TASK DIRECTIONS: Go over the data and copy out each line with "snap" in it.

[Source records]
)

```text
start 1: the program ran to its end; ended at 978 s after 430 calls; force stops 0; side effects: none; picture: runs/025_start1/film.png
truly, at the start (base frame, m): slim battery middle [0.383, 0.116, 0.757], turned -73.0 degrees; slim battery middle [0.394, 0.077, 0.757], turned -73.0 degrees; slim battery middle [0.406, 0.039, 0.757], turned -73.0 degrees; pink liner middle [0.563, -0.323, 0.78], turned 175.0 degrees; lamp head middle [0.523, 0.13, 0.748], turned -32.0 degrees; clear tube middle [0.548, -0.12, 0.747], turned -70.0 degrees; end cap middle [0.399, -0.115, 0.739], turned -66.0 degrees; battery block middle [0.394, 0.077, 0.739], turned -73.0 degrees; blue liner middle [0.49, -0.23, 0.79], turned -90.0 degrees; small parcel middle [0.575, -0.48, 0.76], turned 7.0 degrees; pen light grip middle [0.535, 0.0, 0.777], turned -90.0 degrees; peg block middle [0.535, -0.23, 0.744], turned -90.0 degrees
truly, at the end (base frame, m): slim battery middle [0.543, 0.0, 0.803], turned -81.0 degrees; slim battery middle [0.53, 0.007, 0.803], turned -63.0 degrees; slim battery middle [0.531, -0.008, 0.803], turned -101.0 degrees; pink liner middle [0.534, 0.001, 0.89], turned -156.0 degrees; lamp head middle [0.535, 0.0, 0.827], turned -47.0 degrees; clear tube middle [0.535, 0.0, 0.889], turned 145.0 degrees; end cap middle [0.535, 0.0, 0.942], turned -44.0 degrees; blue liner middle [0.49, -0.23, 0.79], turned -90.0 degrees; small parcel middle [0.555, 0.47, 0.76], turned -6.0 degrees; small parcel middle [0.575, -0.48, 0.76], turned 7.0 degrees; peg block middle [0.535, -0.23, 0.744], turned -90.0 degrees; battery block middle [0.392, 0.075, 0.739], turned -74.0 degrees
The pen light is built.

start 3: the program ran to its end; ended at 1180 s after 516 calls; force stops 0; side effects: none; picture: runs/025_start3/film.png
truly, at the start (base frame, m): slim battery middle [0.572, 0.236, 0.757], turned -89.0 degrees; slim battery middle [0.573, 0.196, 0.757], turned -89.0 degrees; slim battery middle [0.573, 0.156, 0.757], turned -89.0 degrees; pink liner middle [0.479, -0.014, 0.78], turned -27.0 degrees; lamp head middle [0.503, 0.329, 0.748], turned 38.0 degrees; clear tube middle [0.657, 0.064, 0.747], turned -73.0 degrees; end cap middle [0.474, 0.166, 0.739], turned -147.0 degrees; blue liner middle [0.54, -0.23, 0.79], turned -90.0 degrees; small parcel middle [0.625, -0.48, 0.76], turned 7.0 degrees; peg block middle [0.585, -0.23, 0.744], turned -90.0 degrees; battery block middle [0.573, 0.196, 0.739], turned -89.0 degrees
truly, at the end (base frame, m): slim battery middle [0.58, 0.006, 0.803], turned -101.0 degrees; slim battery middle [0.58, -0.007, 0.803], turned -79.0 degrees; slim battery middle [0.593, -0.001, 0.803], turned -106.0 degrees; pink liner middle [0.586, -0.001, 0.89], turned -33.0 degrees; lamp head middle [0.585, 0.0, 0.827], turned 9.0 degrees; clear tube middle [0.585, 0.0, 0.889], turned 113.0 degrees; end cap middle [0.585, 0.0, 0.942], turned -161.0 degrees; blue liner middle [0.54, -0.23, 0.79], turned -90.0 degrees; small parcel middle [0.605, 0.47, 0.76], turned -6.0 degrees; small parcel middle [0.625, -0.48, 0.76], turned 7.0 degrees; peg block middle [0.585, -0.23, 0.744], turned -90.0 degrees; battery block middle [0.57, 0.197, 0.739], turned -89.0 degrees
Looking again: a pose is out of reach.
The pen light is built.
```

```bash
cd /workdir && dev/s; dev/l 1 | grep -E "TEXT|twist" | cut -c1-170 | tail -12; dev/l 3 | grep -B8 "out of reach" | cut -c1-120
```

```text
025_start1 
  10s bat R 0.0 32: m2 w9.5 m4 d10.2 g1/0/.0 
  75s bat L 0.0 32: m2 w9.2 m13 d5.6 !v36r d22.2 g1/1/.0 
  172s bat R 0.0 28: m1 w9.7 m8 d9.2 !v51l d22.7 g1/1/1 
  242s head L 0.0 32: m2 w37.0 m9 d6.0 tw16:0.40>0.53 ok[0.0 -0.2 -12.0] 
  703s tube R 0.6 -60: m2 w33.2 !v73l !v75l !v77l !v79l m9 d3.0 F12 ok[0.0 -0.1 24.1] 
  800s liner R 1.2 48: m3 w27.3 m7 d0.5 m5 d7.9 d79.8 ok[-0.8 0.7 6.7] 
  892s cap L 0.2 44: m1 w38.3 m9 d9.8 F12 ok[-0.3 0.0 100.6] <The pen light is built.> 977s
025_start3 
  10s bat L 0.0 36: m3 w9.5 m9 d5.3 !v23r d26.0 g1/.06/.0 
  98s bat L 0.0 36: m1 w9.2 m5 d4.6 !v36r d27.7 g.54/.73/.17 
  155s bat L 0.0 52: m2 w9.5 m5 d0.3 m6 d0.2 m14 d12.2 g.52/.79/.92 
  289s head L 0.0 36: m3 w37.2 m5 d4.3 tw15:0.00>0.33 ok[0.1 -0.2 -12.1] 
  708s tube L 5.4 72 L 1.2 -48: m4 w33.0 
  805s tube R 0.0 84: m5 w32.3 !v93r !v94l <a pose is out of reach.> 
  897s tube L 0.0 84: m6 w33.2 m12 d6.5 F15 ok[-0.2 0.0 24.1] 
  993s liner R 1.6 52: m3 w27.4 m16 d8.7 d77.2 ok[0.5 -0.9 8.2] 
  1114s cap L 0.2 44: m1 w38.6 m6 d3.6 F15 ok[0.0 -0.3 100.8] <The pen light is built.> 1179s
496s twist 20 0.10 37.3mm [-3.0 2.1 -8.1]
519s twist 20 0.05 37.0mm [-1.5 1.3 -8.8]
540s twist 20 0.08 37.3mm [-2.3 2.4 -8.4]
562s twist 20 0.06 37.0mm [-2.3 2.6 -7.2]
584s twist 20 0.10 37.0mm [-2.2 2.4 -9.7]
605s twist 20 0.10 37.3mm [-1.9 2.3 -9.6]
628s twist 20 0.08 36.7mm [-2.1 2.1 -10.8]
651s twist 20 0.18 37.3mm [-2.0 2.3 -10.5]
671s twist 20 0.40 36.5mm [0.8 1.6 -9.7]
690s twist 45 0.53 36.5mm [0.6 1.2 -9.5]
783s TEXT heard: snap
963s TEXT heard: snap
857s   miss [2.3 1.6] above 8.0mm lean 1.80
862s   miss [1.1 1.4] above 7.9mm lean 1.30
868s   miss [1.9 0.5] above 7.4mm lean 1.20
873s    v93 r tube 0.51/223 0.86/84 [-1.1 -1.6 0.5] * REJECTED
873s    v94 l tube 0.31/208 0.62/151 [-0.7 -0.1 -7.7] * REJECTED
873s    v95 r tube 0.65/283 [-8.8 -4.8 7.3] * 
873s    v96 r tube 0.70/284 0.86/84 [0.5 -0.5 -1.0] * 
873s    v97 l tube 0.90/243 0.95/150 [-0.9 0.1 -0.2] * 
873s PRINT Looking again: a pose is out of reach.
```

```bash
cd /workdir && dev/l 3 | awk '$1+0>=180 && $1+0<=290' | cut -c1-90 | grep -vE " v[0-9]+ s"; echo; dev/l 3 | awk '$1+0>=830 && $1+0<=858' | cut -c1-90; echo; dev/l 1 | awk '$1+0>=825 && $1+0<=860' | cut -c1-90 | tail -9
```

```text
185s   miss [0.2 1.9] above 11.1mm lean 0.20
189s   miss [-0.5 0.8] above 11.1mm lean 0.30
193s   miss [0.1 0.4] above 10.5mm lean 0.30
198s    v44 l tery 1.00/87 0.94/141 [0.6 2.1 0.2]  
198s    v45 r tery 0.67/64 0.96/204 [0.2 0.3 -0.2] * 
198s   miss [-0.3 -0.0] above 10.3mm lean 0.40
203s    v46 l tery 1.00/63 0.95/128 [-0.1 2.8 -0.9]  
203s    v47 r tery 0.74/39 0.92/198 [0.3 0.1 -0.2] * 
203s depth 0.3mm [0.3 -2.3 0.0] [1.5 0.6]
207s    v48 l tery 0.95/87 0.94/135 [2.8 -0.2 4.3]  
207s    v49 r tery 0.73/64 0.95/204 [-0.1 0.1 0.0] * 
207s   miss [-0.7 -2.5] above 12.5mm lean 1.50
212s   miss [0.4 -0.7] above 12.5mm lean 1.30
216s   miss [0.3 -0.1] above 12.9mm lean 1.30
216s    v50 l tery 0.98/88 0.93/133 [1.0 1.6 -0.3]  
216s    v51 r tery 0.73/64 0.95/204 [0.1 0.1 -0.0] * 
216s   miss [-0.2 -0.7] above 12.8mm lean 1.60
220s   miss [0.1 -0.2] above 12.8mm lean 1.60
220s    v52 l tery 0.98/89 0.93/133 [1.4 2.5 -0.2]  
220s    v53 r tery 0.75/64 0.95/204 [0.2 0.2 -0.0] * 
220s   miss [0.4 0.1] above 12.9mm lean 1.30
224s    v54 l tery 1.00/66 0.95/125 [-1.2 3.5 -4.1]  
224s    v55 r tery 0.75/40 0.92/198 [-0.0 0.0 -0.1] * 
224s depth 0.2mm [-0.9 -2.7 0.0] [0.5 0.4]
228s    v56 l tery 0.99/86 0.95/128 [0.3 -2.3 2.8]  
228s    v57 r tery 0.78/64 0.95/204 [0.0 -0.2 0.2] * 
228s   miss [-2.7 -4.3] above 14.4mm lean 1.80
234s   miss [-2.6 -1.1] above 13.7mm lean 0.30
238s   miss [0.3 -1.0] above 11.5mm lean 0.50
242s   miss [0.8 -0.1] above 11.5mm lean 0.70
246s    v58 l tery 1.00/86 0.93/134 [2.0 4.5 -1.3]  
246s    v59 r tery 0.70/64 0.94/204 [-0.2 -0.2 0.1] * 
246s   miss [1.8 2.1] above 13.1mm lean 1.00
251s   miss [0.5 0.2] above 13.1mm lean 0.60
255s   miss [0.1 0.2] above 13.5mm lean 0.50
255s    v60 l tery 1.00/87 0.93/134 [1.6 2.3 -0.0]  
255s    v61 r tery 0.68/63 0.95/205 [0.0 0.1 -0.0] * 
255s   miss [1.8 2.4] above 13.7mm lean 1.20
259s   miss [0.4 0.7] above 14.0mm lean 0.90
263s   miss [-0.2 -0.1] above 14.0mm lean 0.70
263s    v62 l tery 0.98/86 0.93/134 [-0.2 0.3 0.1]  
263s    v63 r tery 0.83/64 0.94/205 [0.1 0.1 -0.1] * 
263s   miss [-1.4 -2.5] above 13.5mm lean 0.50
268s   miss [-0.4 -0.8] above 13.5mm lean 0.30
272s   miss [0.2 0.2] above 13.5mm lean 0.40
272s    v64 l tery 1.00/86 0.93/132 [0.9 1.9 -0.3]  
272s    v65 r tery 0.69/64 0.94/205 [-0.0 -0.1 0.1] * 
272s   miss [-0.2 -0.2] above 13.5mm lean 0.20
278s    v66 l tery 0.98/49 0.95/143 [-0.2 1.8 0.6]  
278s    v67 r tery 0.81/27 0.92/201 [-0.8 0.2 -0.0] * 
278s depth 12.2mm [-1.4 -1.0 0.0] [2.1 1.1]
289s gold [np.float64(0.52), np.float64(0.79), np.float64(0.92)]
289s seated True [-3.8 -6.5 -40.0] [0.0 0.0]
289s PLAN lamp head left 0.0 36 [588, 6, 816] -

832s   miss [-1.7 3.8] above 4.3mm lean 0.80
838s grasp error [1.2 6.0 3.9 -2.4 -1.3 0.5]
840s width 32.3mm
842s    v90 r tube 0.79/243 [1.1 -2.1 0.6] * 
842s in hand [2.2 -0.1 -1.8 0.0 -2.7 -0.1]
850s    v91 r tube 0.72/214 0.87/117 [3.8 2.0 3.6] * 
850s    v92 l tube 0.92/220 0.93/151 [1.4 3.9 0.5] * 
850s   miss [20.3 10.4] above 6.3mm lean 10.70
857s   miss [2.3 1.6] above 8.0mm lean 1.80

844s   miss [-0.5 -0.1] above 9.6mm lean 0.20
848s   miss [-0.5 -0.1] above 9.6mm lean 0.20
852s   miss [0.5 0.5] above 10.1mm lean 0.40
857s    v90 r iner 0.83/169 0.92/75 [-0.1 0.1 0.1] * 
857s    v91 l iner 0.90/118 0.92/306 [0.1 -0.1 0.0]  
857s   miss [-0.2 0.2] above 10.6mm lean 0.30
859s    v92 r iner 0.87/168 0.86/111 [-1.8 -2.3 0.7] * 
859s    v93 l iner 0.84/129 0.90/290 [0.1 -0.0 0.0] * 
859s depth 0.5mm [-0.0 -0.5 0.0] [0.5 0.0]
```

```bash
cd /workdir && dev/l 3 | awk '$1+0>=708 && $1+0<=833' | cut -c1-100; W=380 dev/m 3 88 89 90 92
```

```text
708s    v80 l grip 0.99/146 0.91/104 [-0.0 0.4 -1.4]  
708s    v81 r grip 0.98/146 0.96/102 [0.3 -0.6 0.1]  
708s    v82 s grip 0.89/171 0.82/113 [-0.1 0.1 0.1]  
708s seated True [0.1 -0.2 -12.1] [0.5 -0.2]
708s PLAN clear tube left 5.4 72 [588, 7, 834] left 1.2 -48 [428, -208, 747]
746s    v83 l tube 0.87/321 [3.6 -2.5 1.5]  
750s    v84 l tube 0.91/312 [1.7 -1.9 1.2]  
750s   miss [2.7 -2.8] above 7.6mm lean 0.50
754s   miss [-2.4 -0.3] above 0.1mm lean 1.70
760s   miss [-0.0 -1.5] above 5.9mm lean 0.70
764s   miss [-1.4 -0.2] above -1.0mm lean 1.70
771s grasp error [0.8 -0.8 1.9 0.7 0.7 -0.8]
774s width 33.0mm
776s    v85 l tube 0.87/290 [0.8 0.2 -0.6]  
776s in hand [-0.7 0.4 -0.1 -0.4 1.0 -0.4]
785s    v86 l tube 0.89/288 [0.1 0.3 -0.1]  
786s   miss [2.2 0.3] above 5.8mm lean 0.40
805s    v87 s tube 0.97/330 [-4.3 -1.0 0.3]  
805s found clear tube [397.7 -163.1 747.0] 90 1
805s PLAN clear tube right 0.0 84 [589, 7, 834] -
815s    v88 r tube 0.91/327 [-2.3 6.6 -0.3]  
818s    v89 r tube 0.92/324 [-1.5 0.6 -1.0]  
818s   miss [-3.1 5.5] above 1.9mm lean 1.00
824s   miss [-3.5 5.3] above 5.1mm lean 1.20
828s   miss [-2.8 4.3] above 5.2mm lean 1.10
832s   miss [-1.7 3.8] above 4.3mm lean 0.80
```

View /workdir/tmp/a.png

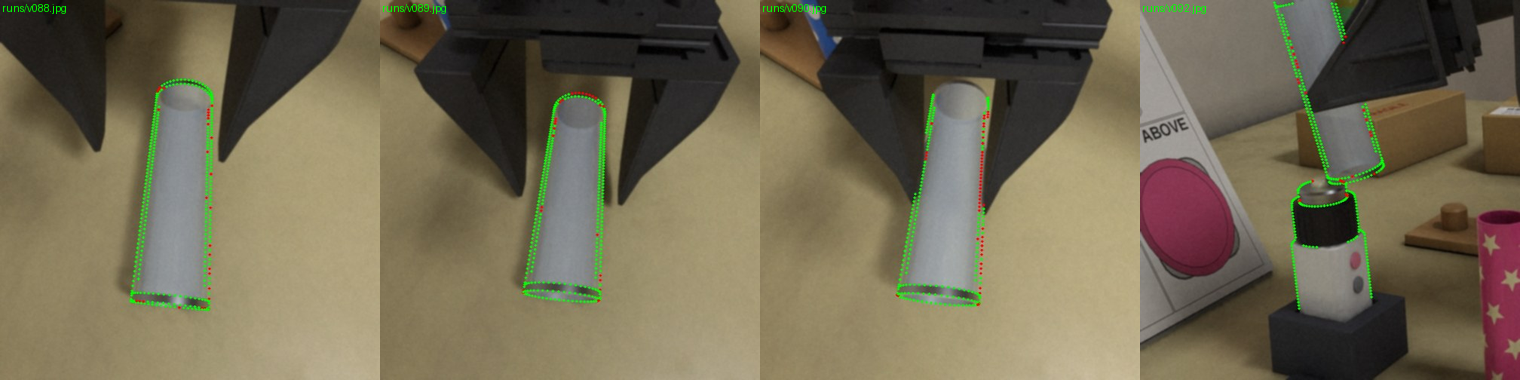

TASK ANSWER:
783s TEXT heard: snap
963s TEXT heard: snap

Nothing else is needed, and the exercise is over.